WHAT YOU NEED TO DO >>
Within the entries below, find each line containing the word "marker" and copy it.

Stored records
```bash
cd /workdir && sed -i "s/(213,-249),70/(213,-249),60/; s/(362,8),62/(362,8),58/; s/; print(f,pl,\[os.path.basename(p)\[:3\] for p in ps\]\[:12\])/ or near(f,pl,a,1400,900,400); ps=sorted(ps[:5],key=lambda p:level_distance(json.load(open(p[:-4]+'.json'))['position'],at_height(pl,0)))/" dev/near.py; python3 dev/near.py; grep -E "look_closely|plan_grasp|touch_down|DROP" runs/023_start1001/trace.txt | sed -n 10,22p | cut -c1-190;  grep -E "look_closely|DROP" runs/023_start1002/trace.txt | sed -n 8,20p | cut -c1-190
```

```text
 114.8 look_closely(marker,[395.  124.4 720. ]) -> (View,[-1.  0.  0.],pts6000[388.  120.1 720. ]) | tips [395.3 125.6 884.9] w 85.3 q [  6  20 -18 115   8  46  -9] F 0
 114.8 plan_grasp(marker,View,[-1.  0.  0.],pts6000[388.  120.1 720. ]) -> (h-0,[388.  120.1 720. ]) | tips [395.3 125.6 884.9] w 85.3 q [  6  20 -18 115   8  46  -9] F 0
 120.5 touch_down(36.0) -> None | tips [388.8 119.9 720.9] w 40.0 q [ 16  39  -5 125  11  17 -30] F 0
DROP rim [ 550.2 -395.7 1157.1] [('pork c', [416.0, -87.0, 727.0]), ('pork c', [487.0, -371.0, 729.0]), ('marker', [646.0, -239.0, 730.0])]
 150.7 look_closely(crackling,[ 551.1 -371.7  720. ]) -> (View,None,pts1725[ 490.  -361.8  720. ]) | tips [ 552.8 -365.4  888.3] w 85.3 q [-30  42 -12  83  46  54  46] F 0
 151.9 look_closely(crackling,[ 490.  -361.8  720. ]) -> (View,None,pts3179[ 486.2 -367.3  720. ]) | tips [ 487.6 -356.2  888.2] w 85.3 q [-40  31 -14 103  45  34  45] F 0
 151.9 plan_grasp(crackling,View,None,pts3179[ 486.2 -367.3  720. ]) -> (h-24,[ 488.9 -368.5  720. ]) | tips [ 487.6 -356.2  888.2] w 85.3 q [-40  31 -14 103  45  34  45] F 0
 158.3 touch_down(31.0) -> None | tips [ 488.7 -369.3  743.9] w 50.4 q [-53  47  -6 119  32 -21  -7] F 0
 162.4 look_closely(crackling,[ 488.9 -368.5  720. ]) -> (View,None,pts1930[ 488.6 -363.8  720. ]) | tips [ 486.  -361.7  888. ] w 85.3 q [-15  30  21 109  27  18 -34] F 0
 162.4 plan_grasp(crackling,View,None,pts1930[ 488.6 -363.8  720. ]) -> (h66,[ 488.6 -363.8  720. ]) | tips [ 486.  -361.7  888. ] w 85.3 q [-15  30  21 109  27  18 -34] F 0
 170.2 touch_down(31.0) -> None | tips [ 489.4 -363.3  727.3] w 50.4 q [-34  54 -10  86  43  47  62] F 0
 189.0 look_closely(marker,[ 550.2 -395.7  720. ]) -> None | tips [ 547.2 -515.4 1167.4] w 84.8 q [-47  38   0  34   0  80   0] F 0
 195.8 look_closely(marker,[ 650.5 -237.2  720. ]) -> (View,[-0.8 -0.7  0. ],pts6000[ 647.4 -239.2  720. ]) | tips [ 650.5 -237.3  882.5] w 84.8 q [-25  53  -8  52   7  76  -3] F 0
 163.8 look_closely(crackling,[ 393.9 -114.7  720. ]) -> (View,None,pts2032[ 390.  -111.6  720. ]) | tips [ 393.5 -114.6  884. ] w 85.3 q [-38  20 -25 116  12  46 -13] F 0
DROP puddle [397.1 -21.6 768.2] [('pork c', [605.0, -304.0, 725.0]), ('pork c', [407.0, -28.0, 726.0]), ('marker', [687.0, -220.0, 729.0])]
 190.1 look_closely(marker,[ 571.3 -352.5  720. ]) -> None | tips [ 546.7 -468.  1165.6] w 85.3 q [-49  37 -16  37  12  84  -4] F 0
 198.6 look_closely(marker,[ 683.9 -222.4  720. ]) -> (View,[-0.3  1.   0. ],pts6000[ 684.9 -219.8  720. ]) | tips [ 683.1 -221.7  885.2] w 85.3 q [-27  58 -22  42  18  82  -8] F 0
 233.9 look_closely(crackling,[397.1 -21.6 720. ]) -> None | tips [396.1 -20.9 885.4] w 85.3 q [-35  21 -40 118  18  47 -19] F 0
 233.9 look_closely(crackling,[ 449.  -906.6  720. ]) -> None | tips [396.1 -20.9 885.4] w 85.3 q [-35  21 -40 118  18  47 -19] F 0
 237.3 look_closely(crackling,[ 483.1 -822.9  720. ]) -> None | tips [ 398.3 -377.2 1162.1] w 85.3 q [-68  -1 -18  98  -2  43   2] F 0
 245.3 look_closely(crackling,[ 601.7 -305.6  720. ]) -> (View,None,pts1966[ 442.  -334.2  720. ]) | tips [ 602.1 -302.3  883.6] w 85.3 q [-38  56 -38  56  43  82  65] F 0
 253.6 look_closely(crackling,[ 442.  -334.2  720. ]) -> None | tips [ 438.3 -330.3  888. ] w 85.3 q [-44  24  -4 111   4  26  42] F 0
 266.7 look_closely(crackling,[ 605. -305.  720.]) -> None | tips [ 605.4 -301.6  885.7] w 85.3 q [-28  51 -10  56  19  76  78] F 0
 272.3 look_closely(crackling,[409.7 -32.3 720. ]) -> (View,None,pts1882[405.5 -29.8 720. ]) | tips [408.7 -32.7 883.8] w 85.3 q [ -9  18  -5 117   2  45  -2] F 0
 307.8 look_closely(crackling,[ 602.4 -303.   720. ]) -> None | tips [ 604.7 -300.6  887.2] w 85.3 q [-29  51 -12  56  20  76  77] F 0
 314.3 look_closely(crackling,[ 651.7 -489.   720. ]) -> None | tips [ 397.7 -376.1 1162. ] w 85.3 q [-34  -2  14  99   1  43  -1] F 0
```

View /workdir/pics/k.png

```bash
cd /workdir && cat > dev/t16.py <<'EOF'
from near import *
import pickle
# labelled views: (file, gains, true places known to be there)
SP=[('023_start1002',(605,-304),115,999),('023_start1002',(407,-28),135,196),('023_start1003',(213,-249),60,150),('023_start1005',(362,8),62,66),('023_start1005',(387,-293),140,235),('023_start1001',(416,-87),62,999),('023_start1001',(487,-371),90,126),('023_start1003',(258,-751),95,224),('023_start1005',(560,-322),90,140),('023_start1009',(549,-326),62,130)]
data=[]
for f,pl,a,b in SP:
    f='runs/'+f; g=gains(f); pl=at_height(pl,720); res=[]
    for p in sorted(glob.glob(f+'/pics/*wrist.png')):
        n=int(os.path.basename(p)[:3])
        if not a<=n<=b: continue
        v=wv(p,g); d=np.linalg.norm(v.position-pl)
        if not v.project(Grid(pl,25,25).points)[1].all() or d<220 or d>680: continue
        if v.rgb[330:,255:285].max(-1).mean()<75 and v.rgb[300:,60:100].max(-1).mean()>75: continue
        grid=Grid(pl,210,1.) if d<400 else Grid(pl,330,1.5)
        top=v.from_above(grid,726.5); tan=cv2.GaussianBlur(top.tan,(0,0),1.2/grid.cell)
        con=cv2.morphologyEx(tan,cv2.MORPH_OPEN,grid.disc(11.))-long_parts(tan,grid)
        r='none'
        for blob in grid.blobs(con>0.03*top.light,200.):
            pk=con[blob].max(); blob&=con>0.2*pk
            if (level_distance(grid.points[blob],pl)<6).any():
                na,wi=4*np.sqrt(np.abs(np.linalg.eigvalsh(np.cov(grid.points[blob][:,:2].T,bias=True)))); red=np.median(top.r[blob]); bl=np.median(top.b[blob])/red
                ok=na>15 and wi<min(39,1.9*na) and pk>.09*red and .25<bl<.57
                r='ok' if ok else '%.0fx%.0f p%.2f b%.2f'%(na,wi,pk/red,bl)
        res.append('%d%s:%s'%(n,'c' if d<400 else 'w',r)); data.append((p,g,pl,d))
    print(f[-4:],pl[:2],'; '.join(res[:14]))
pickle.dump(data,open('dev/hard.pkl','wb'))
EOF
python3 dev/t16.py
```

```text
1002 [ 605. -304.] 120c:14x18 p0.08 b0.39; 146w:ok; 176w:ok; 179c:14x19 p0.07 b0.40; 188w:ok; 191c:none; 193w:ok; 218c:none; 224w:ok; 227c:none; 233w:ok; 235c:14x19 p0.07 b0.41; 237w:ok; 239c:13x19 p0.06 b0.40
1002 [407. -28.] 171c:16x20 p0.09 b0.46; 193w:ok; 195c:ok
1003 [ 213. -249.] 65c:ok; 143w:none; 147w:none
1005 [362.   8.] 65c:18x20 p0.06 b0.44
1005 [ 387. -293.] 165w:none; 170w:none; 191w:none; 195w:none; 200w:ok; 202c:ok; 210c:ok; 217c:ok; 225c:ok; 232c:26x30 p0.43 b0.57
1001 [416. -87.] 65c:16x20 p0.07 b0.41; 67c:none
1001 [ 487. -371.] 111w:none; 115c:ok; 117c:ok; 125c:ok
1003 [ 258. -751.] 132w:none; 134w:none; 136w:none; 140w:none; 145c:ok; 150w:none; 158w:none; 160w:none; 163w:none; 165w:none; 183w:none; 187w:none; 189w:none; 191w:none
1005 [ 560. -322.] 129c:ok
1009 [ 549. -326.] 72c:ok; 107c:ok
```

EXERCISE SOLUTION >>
 114.8 look_closely(marker,[395.  124.4 720. ]) -> (View,[-1.  0.  0.],pts6000[388.  120.1 720. ]) | tips [395.3 125.6 884.9] w 85.3 q [  6  20 -18 115   8  46  -9] F 0
 114.8 plan_grasp(marker,View,[-1.  0.  0.],pts6000[388.  120.1 720. ]) -> (h-0,[388.  120.1 720. ]) | tips [395.3 125.6 884.9] w 85.3 q [  6  20 -18 115   8  46  -9] F 0
DROP rim [ 550.2 -395.7 1157.1] [('pork c', [416.0, -87.0, 727.0]), ('pork c', [487.0, -371.0, 729.0]), ('marker', [646.0, -239.0, 730.0])]
 189.0 look_closely(marker,[ 550.2 -395.7  720. ]) -> None | tips [ 547.2 -515.4 1167.4] w 84.8 q [-47  38   0  34   0  80   0] F 0
 195.8 look_closely(marker,[ 650.5 -237.2  720. ]) -> (View,[-0.8 -0.7  0. ],pts6000[ 647.4 -239.2  720. ]) | tips [ 650.5 -237.3  882.5] w 84.8 q [-25  53  -8  52   7  76  -3] F 0
DROP puddle [397.1 -21.6 768.2] [('pork c', [605.0, -304.0, 725.0]), ('pork c', [407.0, -28.0, 726.0]), ('marker', [687.0, -220.0, 729.0])]
 190.1 look_closely(marker,[ 571.3 -352.5  720. ]) -> None | tips [ 546.7 -468.  1165.6] w 85.3 q [-49  37 -16  37  12  84  -4] F 0
 198.6 look_closely(marker,[ 683.9 -222.4  720. ]) -> (View,[-0.3  1.   0. ],pts6000[ 684.9 -219.8  720. ]) | tips [ 683.1 -221.7  885.2] w 85.3 q [-27  58 -22  42  18  82  -8] F 0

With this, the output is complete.